Questo non è l'atteggiamento di chi cova una vendetta. Semmai, quello di chi teme qualcosa per sé o anche per altri.
Vuol dire allora che Campria aveva scoperto, o creduto di scoprire, che Spampinato sapesse o desse l'impressione di sapere qualche cosa di più, qualche cosa di nuovo, qualche cosa di diverso? Qui sta, probabilmente, la vera, realistica chiave del secondo delitto e probabilmente anche di tutto quanto sta a monte di esso. E qui sta la spiegazione della diffusa impressione — anche a livello di inquirenti — che Roberto Campria non sia neanche protagonista della fosca vicenda, ma un compartecipe che, per più versi (la posizione familiare? L'opportunità di imporre, pur negandolo, il suggestivo movente di una «vendetta»?, un ricatto?), rappresenta l'ideale sacrificabile coperchio di una pentola ribollente di lerci affari in cui la criminalità fascista si intreccia con la delinquenza comune.

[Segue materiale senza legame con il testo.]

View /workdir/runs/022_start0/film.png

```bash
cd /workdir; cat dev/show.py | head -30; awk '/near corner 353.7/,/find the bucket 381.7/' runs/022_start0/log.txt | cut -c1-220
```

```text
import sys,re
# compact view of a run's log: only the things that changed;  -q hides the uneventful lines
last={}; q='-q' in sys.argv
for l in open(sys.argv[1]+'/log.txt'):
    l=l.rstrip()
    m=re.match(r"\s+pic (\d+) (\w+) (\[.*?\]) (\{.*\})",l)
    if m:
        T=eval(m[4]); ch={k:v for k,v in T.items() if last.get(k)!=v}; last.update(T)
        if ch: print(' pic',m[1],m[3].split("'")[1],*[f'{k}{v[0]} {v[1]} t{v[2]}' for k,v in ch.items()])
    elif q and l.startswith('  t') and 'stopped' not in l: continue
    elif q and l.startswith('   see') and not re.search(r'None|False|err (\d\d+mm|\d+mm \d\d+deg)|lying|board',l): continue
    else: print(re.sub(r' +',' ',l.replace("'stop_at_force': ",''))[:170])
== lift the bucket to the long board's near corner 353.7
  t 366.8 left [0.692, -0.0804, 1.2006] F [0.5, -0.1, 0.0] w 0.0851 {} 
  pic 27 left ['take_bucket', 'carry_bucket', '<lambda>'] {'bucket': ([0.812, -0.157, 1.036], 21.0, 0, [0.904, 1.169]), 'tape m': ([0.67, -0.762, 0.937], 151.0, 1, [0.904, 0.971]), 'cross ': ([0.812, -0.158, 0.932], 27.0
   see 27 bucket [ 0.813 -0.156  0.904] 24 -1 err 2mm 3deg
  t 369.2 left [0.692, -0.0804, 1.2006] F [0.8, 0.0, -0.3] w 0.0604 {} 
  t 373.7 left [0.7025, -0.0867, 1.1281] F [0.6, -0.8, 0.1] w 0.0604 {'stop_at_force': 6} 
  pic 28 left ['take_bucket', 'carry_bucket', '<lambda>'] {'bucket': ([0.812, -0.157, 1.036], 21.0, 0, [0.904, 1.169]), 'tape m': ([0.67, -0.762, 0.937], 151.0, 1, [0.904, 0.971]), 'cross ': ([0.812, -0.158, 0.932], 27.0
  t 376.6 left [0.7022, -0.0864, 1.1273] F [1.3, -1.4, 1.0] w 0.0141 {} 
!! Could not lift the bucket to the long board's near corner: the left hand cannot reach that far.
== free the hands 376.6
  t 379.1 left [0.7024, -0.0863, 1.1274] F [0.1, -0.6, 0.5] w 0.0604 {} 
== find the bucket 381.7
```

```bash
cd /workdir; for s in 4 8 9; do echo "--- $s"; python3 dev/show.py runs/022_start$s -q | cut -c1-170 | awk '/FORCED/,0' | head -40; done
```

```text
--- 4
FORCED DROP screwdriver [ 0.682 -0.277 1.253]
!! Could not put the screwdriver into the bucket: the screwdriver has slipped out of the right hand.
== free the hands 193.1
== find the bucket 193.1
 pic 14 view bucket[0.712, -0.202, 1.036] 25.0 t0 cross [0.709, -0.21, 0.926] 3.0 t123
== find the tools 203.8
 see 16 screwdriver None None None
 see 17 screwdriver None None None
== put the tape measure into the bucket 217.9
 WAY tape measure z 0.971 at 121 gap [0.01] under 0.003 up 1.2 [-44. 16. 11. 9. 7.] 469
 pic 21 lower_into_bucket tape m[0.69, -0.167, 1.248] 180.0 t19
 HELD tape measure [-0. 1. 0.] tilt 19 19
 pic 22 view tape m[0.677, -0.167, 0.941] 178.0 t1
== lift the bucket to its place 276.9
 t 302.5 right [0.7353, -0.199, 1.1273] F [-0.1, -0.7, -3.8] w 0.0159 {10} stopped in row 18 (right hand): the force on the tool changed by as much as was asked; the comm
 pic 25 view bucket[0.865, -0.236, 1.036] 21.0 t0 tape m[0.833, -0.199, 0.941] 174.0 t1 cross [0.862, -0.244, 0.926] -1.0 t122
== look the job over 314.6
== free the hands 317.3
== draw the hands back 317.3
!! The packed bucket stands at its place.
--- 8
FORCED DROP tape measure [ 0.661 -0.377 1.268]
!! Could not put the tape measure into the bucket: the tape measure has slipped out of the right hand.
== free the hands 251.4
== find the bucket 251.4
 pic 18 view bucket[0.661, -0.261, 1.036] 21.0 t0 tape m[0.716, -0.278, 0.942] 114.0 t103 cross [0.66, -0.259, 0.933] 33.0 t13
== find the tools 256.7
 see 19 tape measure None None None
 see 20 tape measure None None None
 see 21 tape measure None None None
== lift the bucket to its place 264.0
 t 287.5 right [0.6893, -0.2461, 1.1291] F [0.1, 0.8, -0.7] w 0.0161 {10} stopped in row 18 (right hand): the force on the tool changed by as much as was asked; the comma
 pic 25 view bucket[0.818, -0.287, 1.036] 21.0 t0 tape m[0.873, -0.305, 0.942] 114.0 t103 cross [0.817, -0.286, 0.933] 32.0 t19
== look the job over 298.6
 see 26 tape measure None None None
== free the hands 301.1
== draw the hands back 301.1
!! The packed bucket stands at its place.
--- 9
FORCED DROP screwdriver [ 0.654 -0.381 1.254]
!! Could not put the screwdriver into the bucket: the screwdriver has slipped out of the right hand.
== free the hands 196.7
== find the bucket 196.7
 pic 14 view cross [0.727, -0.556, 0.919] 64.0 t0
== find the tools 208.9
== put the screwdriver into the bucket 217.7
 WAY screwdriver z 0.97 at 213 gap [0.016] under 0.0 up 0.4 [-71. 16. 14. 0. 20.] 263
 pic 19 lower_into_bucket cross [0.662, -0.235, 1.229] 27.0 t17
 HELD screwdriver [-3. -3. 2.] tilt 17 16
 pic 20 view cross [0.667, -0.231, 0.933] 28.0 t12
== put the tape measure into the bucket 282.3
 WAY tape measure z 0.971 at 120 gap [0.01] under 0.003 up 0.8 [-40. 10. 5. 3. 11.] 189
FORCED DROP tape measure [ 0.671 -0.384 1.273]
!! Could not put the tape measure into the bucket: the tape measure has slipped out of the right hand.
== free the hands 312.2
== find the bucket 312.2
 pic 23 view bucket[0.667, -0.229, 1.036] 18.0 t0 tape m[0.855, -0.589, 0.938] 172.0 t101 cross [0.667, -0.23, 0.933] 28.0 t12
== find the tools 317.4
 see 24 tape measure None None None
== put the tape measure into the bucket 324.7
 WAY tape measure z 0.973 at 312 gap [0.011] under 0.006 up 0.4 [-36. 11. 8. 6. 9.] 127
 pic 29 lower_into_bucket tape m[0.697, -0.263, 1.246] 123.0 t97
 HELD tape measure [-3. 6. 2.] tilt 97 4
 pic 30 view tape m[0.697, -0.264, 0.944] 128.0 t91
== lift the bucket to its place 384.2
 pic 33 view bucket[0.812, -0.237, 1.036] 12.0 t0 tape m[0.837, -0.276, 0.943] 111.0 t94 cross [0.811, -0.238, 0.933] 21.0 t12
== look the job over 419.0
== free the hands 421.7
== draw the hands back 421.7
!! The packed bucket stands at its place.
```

D'altra parte, a spingere per un coraggioso approfondimento delle indagini in questa direzione (ciò che è il tema di un atteso discorso che il compagno on. Giorgio Chessari pronuncerà domani sera qui a Ragusa) sta anche un altro elemento oggettivo: la personalità del compagno Spampinato e la caratteristica della sua milizia giornalistica. Questa sera. l'Ora fa, a tal proposito, delle considerazioni molto giuste. Spampinato era un cronista di impegno civile, proteso
non tanto al «colpo» professionale che si esaurisce con la vampata di un titolo a nove colonne, quanto piuttosto al servizio che armonizza l'importanza
della notizia con la necessità e la cura di una informazione complessiva che attenta quindi, in primo luogo, alla prospettiva sociale e politica in cui un fatto si colloca.
Per restare in argomento, a Spampinato importava dunque, fino ad un certo punto (lo ricordano bene anche i suoi compagni di questo giornale) accertare con quale arma l'ingegner Tumino fosse stato eliminato; ma gli urgeva, e con molto problematicismo, capire chi e che cosa potesse star dietro alla liquidazione di questo uomo molto amico di Campria (costui verrà sorpreso a frugare nelle carte della vittima quando ancora la scoperta del cadavere del professionista è conosciuta solo dai carabinieri) ma anche del deputato regionale missino, Salvatore Cilla (che l'Espresso chiama in causa oggi anche «per collegamenti con la malavita e il contrabbando») del repubblichino Vittorio Quintavalle (che da Roma piombava troppo spesso a Ragusaa con pretesti sempre diversi) e di centinaia di altri figuri fortemente sospettati di avere qui fornito protezione al latitante Stefano Delle Chiaie.
Una volta che si fosse, in taluni. insinuato il dubbio su che cosa sapesse esattamente Giovanni Spampinato, ecco  che Roberto Campria assume un ruolo decisivo, o perché cerca di sondare il suo «persecutore» (nessuno come lui è abilitato a farlo senza suscitare soverchi sospetti, anche e proprio nella futura sua vittima) o perché rappresenta, per gli assai più accorti registi della sua ambiguità, il pericolo costante al limite anche opportuno di qualche ammissione.
Nell'uno o nell'altro caso ecco la possibilità di mettere una pietra su tutto, anche sul l'incomodo Campria che al rischio di vedersi o doversi accollare la responsabilità del l'omicidio Tumino è costretto a preferire l'alternativa di un altro e ancor più barbaro delitto con la speranza, però, di poter passare per pazzo.